Sinclair Lewis was born on February 7th, 1885 in the small town of Sauk Centre Minnesota as the youngest member in a family of three boys. His father, like the protagonist of the Arrowsmith, was a doctor who had amassed a reasonable fortune and believed in the ethics of rules and hard work, which later displayed itself in Lewis' writing habits. Lewis, when writing a novel, always maintained a rigid writing schedule that consisted of long hours and much determination.
As a boy, growing up in Sauk Centre, Lewis was bookish and somewhat awkward, though not all-together unpopular in high school. His town of Sauk Centre appears over and over again in Lewis' satire of provincial small-town American life, as seen for instance, in Main Street, Lewis' first major success. Sauk Centre also shows itself in the form of Wheatsylvania in Arrowsmith. And, although Martin Arrowsmith, the protagonist of the novel, is more of a laboratory scientist than a physician, Lewis has Martin become the small-town doctor his father had been, if only for a while.
Lewis graduated from high school in 1902 and went to Oberlin for a year in preparation for Yale. During the fall of his senior year, Lewis left Yale and joined Upton Sinclair's writer/painter colony at Helicon Hall in Englewood, New Jersey, only to return to Yale and graduate in 1908. Between 1908–1915, Lewis traveled and held a number of freelance and editorial positions and published his first novel in 1912, entitled: Hike and the Aeroplane, under the pseudonym of Tom Graham. It is not until 1920, however, when Main Street was published, that Lewis becomes an established writer. After which, Lewis went on to write well-known and well-received novels like Babbitt and Arrowsmith. Arrowsmith is often said to be Lewis's best novel and is the novel for which he won the Pulitzer Prize—a prize which he declined because of the terms of the award. The Pulitzer was said to be given for the "wholesome atmosphere of American life," and Lewis, the Satirist of Modern America, was not about to accept such an ironic award.
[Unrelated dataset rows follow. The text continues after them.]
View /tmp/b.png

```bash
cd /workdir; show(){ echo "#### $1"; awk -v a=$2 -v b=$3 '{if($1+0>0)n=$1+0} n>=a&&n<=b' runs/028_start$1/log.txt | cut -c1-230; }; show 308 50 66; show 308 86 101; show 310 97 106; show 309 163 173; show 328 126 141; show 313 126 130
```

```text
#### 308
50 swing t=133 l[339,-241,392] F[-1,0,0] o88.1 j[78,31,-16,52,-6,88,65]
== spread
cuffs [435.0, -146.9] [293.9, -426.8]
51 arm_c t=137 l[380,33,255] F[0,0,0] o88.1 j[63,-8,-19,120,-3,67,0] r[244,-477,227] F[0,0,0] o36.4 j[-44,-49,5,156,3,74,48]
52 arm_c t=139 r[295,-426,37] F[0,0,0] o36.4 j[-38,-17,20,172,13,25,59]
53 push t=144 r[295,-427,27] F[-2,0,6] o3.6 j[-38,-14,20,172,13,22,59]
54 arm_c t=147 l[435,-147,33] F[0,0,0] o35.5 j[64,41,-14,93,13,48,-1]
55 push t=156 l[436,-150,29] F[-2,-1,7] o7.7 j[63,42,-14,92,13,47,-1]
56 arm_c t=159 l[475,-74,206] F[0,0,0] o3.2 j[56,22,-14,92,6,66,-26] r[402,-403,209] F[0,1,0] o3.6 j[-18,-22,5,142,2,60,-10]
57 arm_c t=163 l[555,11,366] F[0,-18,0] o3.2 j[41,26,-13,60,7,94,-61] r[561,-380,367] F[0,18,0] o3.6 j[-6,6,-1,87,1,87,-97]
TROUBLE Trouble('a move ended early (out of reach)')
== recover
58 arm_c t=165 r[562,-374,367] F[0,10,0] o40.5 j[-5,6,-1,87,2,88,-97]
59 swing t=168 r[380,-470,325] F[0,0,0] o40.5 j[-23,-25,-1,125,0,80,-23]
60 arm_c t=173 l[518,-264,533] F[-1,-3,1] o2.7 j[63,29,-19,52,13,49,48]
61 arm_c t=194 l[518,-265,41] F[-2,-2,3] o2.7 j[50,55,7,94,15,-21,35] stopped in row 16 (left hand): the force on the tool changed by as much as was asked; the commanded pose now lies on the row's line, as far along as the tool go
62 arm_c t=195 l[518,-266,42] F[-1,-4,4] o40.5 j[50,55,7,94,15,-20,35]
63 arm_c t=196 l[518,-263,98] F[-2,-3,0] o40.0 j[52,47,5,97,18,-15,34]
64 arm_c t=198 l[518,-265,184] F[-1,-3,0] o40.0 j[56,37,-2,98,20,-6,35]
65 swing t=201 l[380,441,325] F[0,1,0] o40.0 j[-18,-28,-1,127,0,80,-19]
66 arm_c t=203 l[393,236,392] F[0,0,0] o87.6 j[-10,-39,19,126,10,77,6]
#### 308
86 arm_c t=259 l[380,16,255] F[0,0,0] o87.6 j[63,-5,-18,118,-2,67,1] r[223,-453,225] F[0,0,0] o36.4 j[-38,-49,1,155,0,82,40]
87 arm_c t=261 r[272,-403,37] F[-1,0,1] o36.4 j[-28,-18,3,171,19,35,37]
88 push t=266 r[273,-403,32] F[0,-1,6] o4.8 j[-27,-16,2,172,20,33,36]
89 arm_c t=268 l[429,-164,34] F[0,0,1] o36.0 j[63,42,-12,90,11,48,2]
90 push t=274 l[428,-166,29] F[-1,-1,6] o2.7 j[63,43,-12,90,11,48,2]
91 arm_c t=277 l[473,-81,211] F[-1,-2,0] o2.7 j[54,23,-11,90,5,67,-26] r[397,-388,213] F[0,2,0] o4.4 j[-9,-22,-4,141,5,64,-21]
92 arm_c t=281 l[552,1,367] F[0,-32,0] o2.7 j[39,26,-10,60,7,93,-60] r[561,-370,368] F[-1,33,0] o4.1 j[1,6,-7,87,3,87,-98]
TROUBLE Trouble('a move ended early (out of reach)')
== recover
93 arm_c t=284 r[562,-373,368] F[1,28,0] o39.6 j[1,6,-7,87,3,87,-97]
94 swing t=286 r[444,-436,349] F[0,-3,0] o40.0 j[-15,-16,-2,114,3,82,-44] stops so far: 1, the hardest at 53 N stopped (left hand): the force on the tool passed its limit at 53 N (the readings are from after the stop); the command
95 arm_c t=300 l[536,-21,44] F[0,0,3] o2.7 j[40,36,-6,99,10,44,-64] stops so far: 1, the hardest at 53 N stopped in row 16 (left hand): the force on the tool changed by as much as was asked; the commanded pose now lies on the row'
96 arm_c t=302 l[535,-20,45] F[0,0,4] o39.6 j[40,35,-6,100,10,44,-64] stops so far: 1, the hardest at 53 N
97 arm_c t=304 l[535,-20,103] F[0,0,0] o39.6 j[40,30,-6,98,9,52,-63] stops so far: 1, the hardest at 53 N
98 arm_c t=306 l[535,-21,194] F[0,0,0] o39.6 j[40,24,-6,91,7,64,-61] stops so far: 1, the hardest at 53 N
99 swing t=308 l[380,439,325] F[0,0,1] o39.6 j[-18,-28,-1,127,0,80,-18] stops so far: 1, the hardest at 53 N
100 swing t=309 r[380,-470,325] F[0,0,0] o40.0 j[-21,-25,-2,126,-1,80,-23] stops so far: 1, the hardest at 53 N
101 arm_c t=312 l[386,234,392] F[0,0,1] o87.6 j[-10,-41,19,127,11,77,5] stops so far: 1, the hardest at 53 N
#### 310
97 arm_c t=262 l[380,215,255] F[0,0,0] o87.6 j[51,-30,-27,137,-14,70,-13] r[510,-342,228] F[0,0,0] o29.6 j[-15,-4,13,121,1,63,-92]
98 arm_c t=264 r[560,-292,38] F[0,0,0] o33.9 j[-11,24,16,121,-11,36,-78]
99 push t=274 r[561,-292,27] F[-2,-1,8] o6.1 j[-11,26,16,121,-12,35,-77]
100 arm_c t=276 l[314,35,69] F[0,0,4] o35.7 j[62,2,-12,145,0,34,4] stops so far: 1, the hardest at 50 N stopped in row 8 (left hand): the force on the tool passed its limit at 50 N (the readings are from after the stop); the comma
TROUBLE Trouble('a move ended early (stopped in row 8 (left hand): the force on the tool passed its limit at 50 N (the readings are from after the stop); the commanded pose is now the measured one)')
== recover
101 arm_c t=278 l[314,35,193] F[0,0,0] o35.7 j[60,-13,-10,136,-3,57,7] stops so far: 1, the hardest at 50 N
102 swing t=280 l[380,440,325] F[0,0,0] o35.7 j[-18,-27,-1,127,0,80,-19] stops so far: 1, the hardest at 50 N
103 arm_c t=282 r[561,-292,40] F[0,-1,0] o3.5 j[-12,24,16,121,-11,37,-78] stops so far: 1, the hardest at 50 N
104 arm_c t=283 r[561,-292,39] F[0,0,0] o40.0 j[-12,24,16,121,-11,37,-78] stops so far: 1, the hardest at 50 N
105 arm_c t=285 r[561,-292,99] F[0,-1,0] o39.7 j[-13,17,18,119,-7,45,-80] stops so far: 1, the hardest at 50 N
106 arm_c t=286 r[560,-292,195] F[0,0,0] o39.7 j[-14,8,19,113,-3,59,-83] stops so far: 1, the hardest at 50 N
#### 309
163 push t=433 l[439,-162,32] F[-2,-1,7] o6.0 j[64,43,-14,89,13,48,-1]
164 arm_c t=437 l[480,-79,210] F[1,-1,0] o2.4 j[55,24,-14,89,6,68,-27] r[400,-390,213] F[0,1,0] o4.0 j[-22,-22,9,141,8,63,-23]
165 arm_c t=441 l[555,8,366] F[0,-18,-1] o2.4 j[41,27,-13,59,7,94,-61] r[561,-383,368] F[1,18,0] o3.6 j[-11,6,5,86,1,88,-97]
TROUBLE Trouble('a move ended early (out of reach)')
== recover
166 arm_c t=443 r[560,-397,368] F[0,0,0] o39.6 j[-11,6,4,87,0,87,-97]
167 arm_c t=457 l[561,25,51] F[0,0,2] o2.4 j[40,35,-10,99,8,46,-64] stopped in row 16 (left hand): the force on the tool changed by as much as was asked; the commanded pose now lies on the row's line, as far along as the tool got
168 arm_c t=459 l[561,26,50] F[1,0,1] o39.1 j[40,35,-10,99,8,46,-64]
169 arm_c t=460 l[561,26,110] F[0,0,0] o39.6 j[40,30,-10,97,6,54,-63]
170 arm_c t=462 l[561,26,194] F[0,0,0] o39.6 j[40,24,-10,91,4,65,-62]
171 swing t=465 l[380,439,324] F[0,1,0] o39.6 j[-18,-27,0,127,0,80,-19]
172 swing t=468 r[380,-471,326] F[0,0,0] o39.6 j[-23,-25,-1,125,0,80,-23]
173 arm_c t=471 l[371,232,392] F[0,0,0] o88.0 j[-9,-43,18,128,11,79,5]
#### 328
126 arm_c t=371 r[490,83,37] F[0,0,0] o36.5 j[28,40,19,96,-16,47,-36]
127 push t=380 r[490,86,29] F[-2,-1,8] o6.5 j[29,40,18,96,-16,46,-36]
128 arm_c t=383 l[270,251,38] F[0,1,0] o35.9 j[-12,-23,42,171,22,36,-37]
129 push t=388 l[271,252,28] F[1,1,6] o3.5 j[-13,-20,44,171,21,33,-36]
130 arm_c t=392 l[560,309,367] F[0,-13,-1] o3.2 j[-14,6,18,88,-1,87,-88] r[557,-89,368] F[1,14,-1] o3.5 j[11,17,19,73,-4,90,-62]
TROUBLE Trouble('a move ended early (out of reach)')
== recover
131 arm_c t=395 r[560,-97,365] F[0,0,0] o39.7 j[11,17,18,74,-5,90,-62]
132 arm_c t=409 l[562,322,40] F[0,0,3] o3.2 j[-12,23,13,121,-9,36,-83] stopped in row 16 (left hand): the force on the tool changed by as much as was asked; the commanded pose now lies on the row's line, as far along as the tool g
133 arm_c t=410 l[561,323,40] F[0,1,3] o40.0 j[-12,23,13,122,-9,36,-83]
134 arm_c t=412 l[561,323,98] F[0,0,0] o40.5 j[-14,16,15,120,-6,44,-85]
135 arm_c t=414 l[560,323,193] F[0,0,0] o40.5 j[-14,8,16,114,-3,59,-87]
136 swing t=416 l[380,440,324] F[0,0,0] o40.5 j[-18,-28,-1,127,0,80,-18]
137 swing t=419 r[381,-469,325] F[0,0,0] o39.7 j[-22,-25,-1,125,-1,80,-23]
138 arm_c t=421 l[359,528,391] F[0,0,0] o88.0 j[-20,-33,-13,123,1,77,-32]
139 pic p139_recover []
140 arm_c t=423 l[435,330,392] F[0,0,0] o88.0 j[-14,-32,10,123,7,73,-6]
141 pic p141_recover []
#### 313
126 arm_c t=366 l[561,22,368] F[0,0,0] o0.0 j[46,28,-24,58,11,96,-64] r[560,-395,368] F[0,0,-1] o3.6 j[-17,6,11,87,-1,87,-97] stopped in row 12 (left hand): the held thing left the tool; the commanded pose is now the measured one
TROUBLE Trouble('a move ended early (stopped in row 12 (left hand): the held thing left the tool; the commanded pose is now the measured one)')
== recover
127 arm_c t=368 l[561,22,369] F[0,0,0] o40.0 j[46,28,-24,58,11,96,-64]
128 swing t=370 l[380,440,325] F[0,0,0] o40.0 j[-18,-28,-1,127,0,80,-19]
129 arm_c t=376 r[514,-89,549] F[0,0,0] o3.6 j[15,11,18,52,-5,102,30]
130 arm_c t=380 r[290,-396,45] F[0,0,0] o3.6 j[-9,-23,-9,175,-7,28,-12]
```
Nevertheless, Lewis was to go on and receive other honors and, in 1930, became the first American to win the Nobel Prize in literature.
After 1930, his novels declined, and, in 1951, Lewis died of heart disease in Rome. His ashes were buried in his small, American town of Sauk Centre, which he immortalized in love and hate.
It is interesting to note that Arrowsmith was published in the same year as F. Scott Fitzgerald's The Great Gatsby. However, Fitzgerald and Lewis could not be more different, although they wrote in and portrayed the same era. Both men lived in a world between wars and in between a post-war economic boom and The Great Depression, yet their portraits of America could not be more different. Lewis's world was not the "Jazz Age" of Fitzgerald's "roaring twenties" full of flappers and parties, it was that of the businessman, the doctor, the provincial man. Lewis was a romantic in many ways as well as a gifted satirist and realist. And, in many ways, Arrowsmith, when juxtaposed against Fitzgerald's world, is an optimistic novel, imbued with romance and a significant amount of faith in its protagonist, Martin Arrowsmith.